All the same girls made all the same Shares about all the same vague shit, dropping in their AA jargon and saying, "Welcome to the newcomers..." and "thanking everyone for their shares." Some things never change (God grant me the serenity to accept the things I cannot change...).

By the end of the Meeting, I couldn't have been more certain that I'd made the right decision about walking away from AA four months ago, and wondered why it had even taken me that long. I needed an alcohol-free life to get sane again and move on. These girls weren't living an alcohol-free life. They were coming back to alcohol at every single Meeting. Even after four years, the girl in the market's entire life still revolved around booze. I wondered if you compared all the time she spent going to Meetings and talking to her sponsor and sponsees, if she had actually spent that much time drinking four years ago. I doubted it.

Still, when they passed around the collection plate for the Seventh Tradition, I put money in. And in the final Serenity Prayer, I held everyone's hand and chanted, "Keep coming back, it works!" with everyone else. Because it does work for some people. I was just so, so grateful that I wasn't one of them.

After the Meeting was over, I tracked down the girl that I had spoken to before my last Meeting; the one who had warily given me her blessing to leave AA. "I'm glad to see you," she said. "I was worried about you."

"I am so, so, so good!" I told her. "It was the right decision, for me. Life is falling back into place like I hoped it would. I just thought I'd swing by now that I finally feel like I've got my head on straight to see if it changed anything. I don't think it would be wise to close the door on AA altogether," I said, although I was pretty sure AA would never be a part of my daily life again.

"Well I worry about all alcoholics who are out there on their own, but I'm glad you're doing well. Come back and visit again sometime."

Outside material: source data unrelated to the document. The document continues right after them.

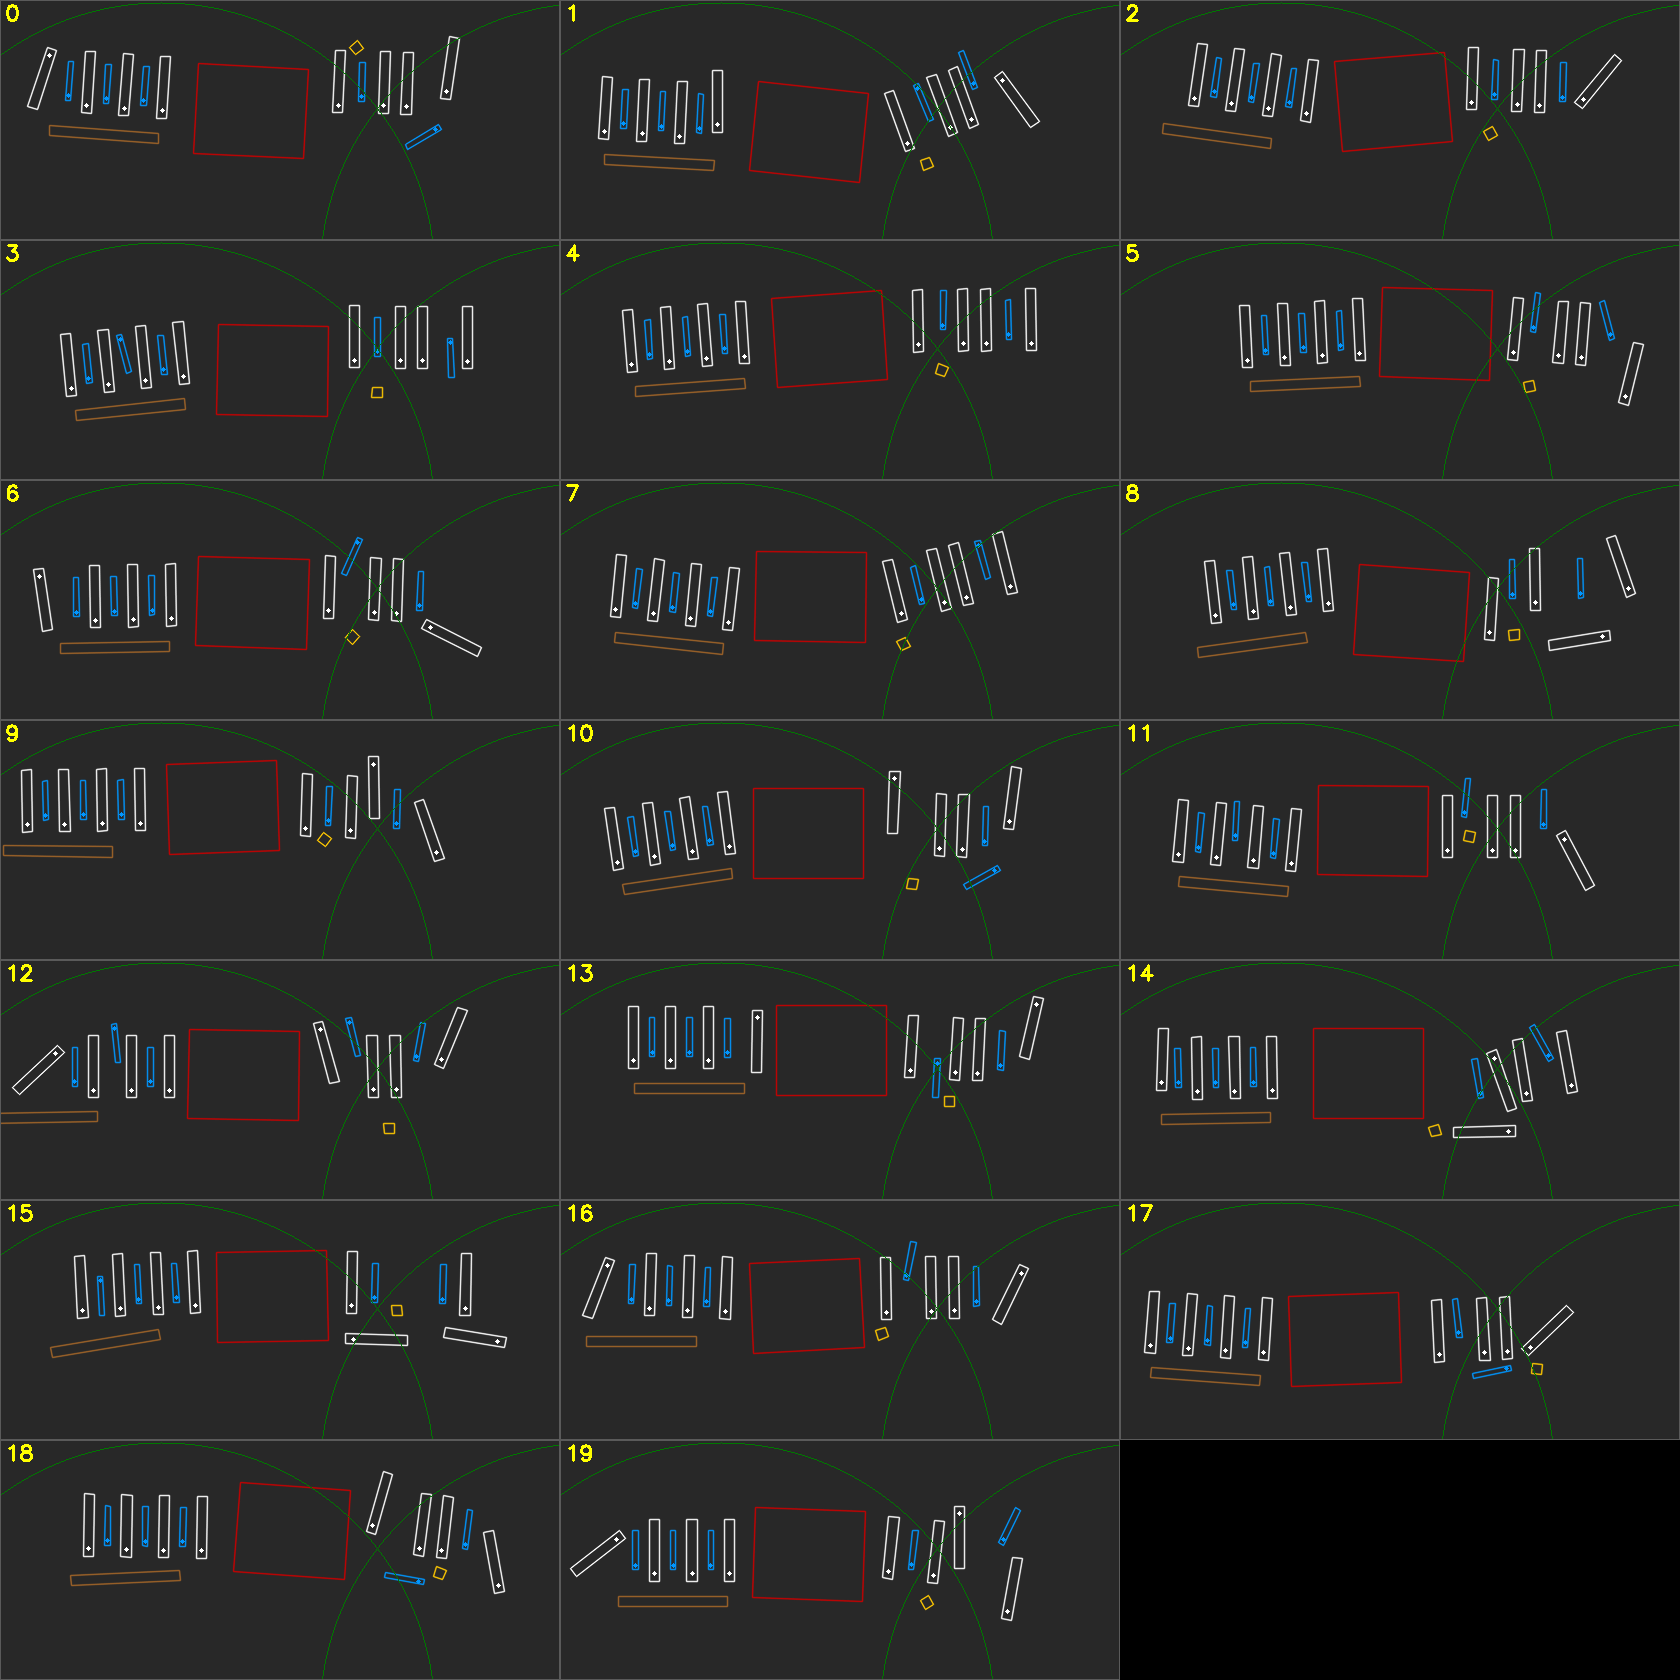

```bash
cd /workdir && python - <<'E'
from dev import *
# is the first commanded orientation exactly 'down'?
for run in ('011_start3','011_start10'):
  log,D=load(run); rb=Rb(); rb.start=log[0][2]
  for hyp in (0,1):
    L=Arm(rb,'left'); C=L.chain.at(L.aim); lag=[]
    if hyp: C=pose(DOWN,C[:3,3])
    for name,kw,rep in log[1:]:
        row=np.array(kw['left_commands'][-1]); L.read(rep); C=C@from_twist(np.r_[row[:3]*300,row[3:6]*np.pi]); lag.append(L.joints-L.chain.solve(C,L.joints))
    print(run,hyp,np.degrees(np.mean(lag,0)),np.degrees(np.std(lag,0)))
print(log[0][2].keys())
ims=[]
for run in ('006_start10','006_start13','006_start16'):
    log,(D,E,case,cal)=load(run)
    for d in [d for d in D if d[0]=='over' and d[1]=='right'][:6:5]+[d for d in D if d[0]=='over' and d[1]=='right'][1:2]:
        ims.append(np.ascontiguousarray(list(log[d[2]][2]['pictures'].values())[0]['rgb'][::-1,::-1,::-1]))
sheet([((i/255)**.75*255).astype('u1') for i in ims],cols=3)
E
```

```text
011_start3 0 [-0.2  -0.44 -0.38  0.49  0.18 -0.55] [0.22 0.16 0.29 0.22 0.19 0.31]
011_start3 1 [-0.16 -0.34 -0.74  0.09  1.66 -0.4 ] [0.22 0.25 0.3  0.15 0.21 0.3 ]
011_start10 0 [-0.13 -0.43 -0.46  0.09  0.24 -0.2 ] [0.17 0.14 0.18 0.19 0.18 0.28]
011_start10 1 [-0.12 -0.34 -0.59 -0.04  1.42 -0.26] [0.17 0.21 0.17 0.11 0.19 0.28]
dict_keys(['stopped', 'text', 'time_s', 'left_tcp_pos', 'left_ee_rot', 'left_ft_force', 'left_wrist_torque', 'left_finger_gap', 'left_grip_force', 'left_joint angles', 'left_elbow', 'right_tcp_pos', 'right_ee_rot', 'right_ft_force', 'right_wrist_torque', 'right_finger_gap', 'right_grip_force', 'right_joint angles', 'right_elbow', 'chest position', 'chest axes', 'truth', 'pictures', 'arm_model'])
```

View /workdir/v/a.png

"Sure," I said. "I'll have another milestone in six months."

3 comments:

Gretchen said...

Right on, girl. Totally.

Bob Almighty said...

Congrats Claire, Although I will say I'm a little jealous of the California Sun as yet another storm is coming through this weekend.

CoachLiz said...

Good on ya! I am so glad that things have been falling into place with your living situation, the job, the time to enjoy trail running, and the feeling of freedom from the bonds of the things that you cannot control.